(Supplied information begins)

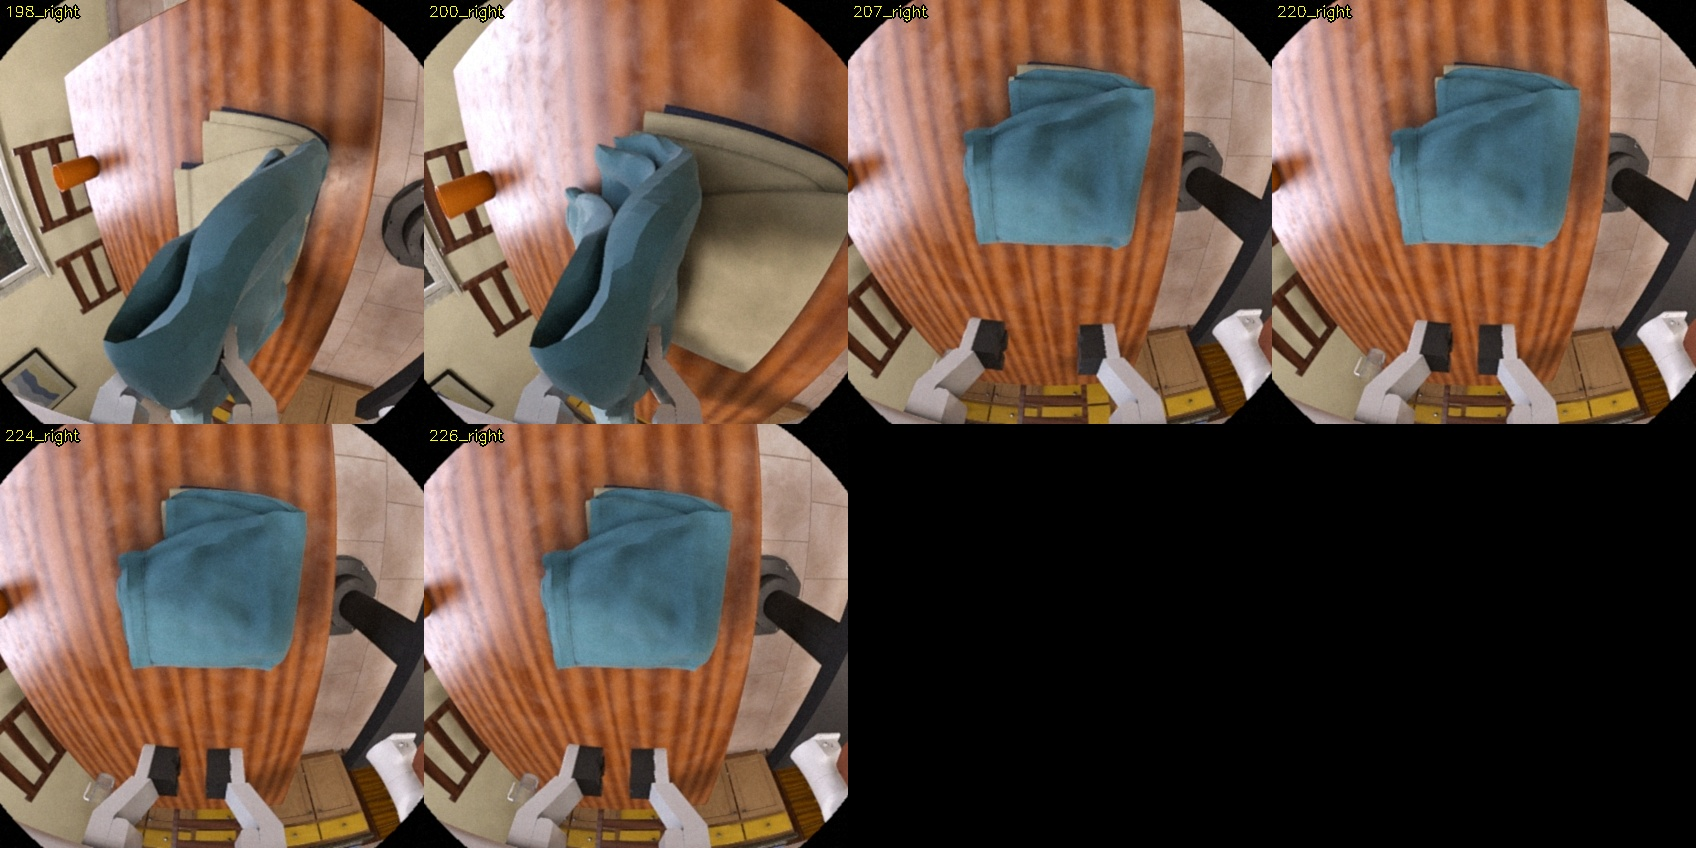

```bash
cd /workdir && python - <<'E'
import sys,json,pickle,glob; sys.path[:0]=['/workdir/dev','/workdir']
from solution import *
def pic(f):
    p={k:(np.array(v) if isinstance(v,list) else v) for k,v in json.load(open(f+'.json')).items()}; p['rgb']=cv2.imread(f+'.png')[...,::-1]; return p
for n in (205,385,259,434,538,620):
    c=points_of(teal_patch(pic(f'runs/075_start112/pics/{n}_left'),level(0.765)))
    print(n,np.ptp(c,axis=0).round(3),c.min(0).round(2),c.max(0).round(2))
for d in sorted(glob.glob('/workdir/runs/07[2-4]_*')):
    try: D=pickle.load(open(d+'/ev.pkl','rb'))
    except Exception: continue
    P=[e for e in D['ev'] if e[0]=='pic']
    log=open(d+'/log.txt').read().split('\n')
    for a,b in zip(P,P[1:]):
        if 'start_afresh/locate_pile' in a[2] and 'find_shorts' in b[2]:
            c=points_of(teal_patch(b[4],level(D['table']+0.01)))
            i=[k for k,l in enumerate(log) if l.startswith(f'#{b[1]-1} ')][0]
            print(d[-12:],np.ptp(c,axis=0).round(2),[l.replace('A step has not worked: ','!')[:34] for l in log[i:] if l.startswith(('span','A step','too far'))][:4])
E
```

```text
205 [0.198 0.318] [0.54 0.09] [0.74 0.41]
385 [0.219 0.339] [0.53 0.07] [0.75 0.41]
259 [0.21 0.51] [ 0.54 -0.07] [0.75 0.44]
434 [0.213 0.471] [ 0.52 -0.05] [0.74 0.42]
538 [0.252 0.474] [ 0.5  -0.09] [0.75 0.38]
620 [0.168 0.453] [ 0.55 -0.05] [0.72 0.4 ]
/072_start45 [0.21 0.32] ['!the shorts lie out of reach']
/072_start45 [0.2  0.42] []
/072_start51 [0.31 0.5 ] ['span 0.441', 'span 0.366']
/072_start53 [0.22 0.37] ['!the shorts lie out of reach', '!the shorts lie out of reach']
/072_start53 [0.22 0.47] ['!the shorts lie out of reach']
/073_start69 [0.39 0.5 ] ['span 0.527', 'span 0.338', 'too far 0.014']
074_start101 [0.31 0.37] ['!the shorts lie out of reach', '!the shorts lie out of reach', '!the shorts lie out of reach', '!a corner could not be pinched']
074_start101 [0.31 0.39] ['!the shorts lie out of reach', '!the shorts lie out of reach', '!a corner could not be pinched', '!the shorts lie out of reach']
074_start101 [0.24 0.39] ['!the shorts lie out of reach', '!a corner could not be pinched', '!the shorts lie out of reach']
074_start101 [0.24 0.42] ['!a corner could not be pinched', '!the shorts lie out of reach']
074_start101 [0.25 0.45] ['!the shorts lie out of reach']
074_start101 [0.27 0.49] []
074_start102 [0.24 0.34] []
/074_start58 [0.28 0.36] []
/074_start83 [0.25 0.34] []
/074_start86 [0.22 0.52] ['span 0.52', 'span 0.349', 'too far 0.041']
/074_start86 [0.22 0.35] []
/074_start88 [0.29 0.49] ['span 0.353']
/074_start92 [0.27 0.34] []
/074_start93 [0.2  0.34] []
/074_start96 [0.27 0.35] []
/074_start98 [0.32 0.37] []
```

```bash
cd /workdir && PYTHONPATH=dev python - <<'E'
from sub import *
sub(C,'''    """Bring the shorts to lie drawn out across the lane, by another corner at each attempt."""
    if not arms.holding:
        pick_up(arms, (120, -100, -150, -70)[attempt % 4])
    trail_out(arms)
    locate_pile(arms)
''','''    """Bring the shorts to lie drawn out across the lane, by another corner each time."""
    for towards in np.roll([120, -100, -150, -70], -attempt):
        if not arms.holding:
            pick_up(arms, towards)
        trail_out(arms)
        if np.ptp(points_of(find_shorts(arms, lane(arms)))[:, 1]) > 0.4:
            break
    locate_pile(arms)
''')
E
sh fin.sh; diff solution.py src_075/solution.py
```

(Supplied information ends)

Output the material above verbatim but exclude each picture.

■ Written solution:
```bash
cd /workdir && python - <<'E'
import sys,json,pickle,glob; sys.path[:0]=['/workdir/dev','/workdir']
from solution import *
def pic(f):
    p={k:(np.array(v) if isinstance(v,list) else v) for k,v in json.load(open(f+'.json')).items()}; p['rgb']=cv2.imread(f+'.png')[...,::-1]; return p
for n in (205,385,259,434,538,620):
    c=points_of(teal_patch(pic(f'runs/075_start112/pics/{n}_left'),level(0.765)))
    print(n,np.ptp(c,axis=0).round(3),c.min(0).round(2),c.max(0).round(2))
for d in sorted(glob.glob('/workdir/runs/07[2-4]_*')):
    try: D=pickle.load(open(d+'/ev.pkl','rb'))
    except Exception: continue
    P=[e for e in D['ev'] if e[0]=='pic']
    log=open(d+'/log.txt').read().split('\n')
    for a,b in zip(P,P[1:]):
        if 'start_afresh/locate_pile' in a[2] and 'find_shorts' in b[2]:
            c=points_of(teal_patch(b[4],level(D['table']+0.01)))
            i=[k for k,l in enumerate(log) if l.startswith(f'#{b[1]-1} ')][0]
            print(d[-12:],np.ptp(c,axis=0).round(2),[l.replace('A step has not worked: ','!')[:34] for l in log[i:] if l.startswith(('span','A step','too far'))][:4])
E
```

```text
205 [0.198 0.318] [0.54 0.09] [0.74 0.41]
385 [0.219 0.339] [0.53 0.07] [0.75 0.41]
259 [0.21 0.51] [ 0.54 -0.07] [0.75 0.44]
434 [0.213 0.471] [ 0.52 -0.05] [0.74 0.42]
538 [0.252 0.474] [ 0.5  -0.09] [0.75 0.38]
620 [0.168 0.453] [ 0.55 -0.05] [0.72 0.4 ]
/072_start45 [0.21 0.32] ['!the shorts lie out of reach']
/072_start45 [0.2  0.42] []
/072_start51 [0.31 0.5 ] ['span 0.441', 'span 0.366']
/072_start53 [0.22 0.37] ['!the shorts lie out of reach', '!the shorts lie out of reach']
/072_start53 [0.22 0.47] ['!the shorts lie out of reach']
/073_start69 [0.39 0.5 ] ['span 0.527', 'span 0.338', 'too far 0.014']
074_start101 [0.31 0.37] ['!the shorts lie out of reach', '!the shorts lie out of reach', '!the shorts lie out of reach', '!a corner could not be pinched']
074_start101 [0.31 0.39] ['!the shorts lie out of reach', '!the shorts lie out of reach', '!a corner could not be pinched', '!the shorts lie out of reach']
074_start101 [0.24 0.39] ['!the shorts lie out of reach', '!a corner could not be pinched', '!the shorts lie out of reach']
074_start101 [0.24 0.42] ['!a corner could not be pinched', '!the shorts lie out of reach']
074_start101 [0.25 0.45] ['!the shorts lie out of reach']
074_start101 [0.27 0.49] []
074_start102 [0.24 0.34] []
/074_start58 [0.28 0.36] []
/074_start83 [0.25 0.34] []
/074_start86 [0.22 0.52] ['span 0.52', 'span 0.349', 'too far 0.041']
/074_start86 [0.22 0.35] []
/074_start88 [0.29 0.49] ['span 0.353']
/074_start92 [0.27 0.34] []
/074_start93 [0.2  0.34] []
/074_start96 [0.27 0.35] []
/074_start98 [0.32 0.37] []
```

```bash
cd /workdir && PYTHONPATH=dev python - <<'E'
from sub import *
sub(C,'''    """Bring the shorts to lie drawn out across the lane, by another corner at each attempt."""
    if not arms.holding:
        pick_up(arms, (120, -100, -150, -70)[attempt % 4])
    trail_out(arms)
    locate_pile(arms)
''','''    """Bring the shorts to lie drawn out across the lane, by another corner each time."""
    for towards in np.roll([120, -100, -150, -70], -attempt):
        if not arms.holding:
            pick_up(arms, towards)
        trail_out(arms)
        if np.ptp(points_of(find_shorts(arms, lane(arms)))[:, 1]) > 0.4:
            break
    locate_pile(arms)
''')
E
sh fin.sh; diff solution.py src_075/solution.py
```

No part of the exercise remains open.